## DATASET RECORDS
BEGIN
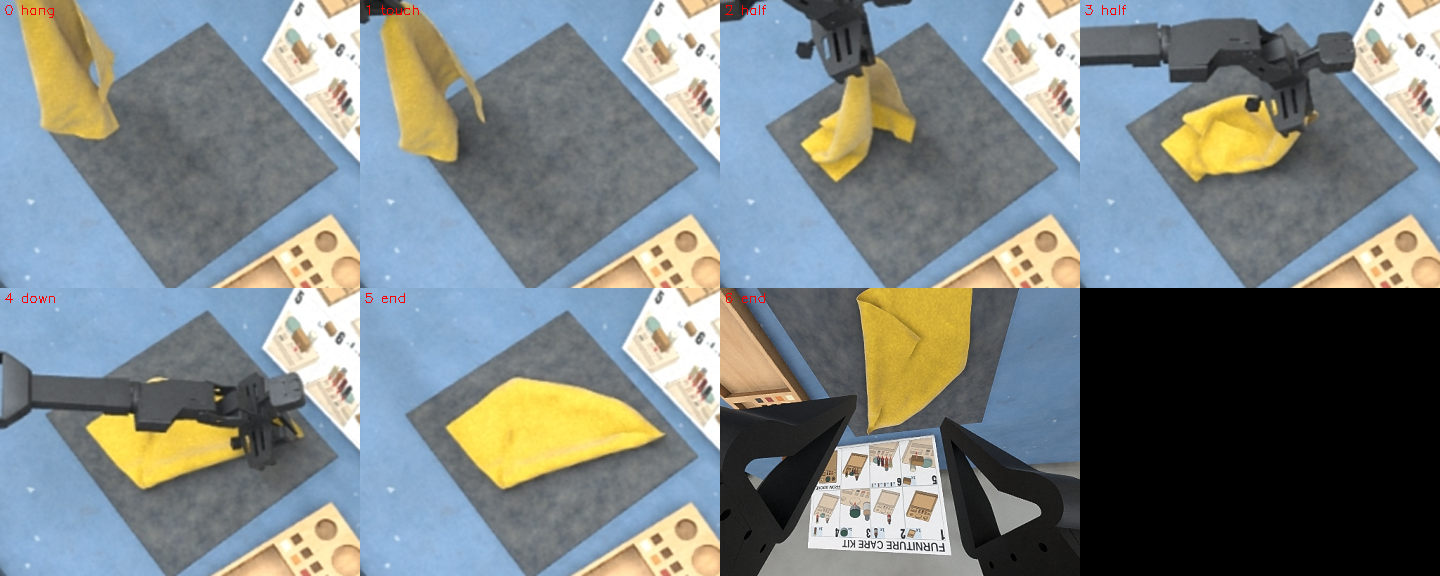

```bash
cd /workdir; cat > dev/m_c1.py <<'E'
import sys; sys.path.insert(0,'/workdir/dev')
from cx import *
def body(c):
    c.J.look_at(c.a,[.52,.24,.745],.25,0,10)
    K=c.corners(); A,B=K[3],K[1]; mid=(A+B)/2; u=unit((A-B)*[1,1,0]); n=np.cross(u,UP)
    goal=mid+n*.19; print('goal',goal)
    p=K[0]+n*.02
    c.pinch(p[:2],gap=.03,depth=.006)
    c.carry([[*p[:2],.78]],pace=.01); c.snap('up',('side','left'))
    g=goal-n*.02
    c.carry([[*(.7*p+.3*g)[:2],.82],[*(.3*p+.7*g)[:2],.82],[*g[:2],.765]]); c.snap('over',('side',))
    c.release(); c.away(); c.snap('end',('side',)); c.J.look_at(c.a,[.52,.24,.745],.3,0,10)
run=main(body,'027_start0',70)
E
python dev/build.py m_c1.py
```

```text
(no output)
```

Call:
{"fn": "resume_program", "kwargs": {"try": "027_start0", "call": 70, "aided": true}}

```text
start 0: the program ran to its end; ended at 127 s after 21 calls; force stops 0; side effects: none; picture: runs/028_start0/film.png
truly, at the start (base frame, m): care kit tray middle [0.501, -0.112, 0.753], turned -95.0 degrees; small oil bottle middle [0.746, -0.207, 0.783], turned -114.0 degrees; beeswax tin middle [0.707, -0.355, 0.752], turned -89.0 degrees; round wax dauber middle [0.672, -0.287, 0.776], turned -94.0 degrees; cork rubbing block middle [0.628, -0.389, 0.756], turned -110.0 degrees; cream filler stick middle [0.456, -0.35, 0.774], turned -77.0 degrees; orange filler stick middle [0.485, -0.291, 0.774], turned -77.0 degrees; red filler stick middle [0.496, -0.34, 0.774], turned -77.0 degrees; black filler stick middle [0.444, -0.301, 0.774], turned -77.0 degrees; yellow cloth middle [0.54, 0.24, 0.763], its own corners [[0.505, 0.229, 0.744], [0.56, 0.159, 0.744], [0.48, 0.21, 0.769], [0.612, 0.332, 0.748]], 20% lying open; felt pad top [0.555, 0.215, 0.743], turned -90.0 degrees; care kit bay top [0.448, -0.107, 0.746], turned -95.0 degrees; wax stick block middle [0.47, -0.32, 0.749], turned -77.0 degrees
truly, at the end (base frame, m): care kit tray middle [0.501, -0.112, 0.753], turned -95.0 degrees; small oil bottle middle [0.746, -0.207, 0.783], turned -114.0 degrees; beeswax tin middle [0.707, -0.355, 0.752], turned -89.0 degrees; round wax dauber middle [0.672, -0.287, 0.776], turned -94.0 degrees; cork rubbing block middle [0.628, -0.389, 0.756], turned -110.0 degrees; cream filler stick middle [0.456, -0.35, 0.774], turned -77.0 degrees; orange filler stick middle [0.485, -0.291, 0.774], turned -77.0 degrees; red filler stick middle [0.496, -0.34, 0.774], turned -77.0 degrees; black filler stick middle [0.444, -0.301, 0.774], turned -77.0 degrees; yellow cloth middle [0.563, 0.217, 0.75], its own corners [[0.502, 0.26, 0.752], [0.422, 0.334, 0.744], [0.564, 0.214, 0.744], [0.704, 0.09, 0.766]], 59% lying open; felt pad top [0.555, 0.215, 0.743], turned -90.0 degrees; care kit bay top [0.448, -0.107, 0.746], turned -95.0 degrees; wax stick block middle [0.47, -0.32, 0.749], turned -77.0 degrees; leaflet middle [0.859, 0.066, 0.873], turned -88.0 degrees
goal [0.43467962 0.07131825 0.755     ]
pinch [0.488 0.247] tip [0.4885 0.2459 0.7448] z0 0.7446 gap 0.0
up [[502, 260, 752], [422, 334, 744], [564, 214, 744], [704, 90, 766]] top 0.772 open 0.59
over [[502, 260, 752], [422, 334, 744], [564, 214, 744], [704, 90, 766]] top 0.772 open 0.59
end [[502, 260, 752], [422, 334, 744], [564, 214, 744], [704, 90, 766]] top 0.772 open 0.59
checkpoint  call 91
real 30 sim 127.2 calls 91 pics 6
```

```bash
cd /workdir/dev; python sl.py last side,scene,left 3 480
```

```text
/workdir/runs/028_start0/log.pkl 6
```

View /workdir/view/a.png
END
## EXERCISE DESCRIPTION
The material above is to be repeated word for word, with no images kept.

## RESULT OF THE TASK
```bash
cd /workdir; cat > dev/m_c1.py <<'E'
import sys; sys.path.insert(0,'/workdir/dev')
from cx import *
def body(c):
    c.J.look_at(c.a,[.52,.24,.745],.25,0,10)
    K=c.corners(); A,B=K[3],K[1]; mid=(A+B)/2; u=unit((A-B)*[1,1,0]); n=np.cross(u,UP)
    goal=mid+n*.19; print('goal',goal)
    p=K[0]+n*.02
    c.pinch(p[:2],gap=.03,depth=.006)
    c.carry([[*p[:2],.78]],pace=.01); c.snap('up',('side','left'))
    g=goal-n*.02
    c.carry([[*(.7*p+.3*g)[:2],.82],[*(.3*p+.7*g)[:2],.82],[*g[:2],.765]]); c.snap('over',('side',))
    c.release(); c.away(); c.snap('end',('side',)); c.J.look_at(c.a,[.52,.24,.745],.3,0,10)
run=main(body,'027_start0',70)
E
python dev/build.py m_c1.py
```

```text
(no output)
```

Call:
{"fn": "resume_program", "kwargs": {"try": "027_start0", "call": 70, "aided": true}}

```text
start 0: the program ran to its end; ended at 127 s after 21 calls; force stops 0; side effects: none; picture: runs/028_start0/film.png
truly, at the start (base frame, m): care kit tray middle [0.501, -0.112, 0.753], turned -95.0 degrees; small oil bottle middle [0.746, -0.207, 0.783], turned -114.0 degrees; beeswax tin middle [0.707, -0.355, 0.752], turned -89.0 degrees; round wax dauber middle [0.672, -0.287, 0.776], turned -94.0 degrees; cork rubbing block middle [0.628, -0.389, 0.756], turned -110.0 degrees; cream filler stick middle [0.456, -0.35, 0.774], turned -77.0 degrees; orange filler stick middle [0.485, -0.291, 0.774], turned -77.0 degrees; red filler stick middle [0.496, -0.34, 0.774], turned -77.0 degrees; black filler stick middle [0.444, -0.301, 0.774], turned -77.0 degrees; yellow cloth middle [0.54, 0.24, 0.763], its own corners [[0.505, 0.229, 0.744], [0.56, 0.159, 0.744], [0.48, 0.21, 0.769], [0.612, 0.332, 0.748]], 20% lying open; felt pad top [0.555, 0.215, 0.743], turned -90.0 degrees; care kit bay top [0.448, -0.107, 0.746], turned -95.0 degrees; wax stick block middle [0.47, -0.32, 0.749], turned -77.0 degrees
truly, at the end (base frame, m): care kit tray middle [0.501, -0.112, 0.753], turned -95.0 degrees; small oil bottle middle [0.746, -0.207, 0.783], turned -114.0 degrees; beeswax tin middle [0.707, -0.355, 0.752], turned -89.0 degrees; round wax dauber middle [0.672, -0.287, 0.776], turned -94.0 degrees; cork rubbing block middle [0.628, -0.389, 0.756], turned -110.0 degrees; cream filler stick middle [0.456, -0.35, 0.774], turned -77.0 degrees; orange filler stick middle [0.485, -0.291, 0.774], turned -77.0 degrees; red filler stick middle [0.496, -0.34, 0.774], turned -77.0 degrees; black filler stick middle [0.444, -0.301, 0.774], turned -77.0 degrees; yellow cloth middle [0.563, 0.217, 0.75], its own corners [[0.502, 0.26, 0.752], [0.422, 0.334, 0.744], [0.564, 0.214, 0.744], [0.704, 0.09, 0.766]], 59% lying open; felt pad top [0.555, 0.215, 0.743], turned -90.0 degrees; care kit bay top [0.448, -0.107, 0.746], turned -95.0 degrees; wax stick block middle [0.47, -0.32, 0.749], turned -77.0 degrees; leaflet middle [0.859, 0.066, 0.873], turned -88.0 degrees
goal [0.43467962 0.07131825 0.755     ]
pinch [0.488 0.247] tip [0.4885 0.2459 0.7448] z0 0.7446 gap 0.0
up [[502, 260, 752], [422, 334, 744], [564, 214, 744], [704, 90, 766]] top 0.772 open 0.59
over [[502, 260, 752], [422, 334, 744], [564, 214, 744], [704, 90, 766]] top 0.772 open 0.59
end [[502, 260, 752], [422, 334, 744], [564, 214, 744], [704, 90, 766]] top 0.772 open 0.59
checkpoint  call 91
real 30 sim 127.2 calls 91 pics 6
```

```bash
cd /workdir/dev; python sl.py last side,scene,left 3 480
```

```text
/workdir/runs/028_start0/log.pkl 6
```

View /workdir/view/a.png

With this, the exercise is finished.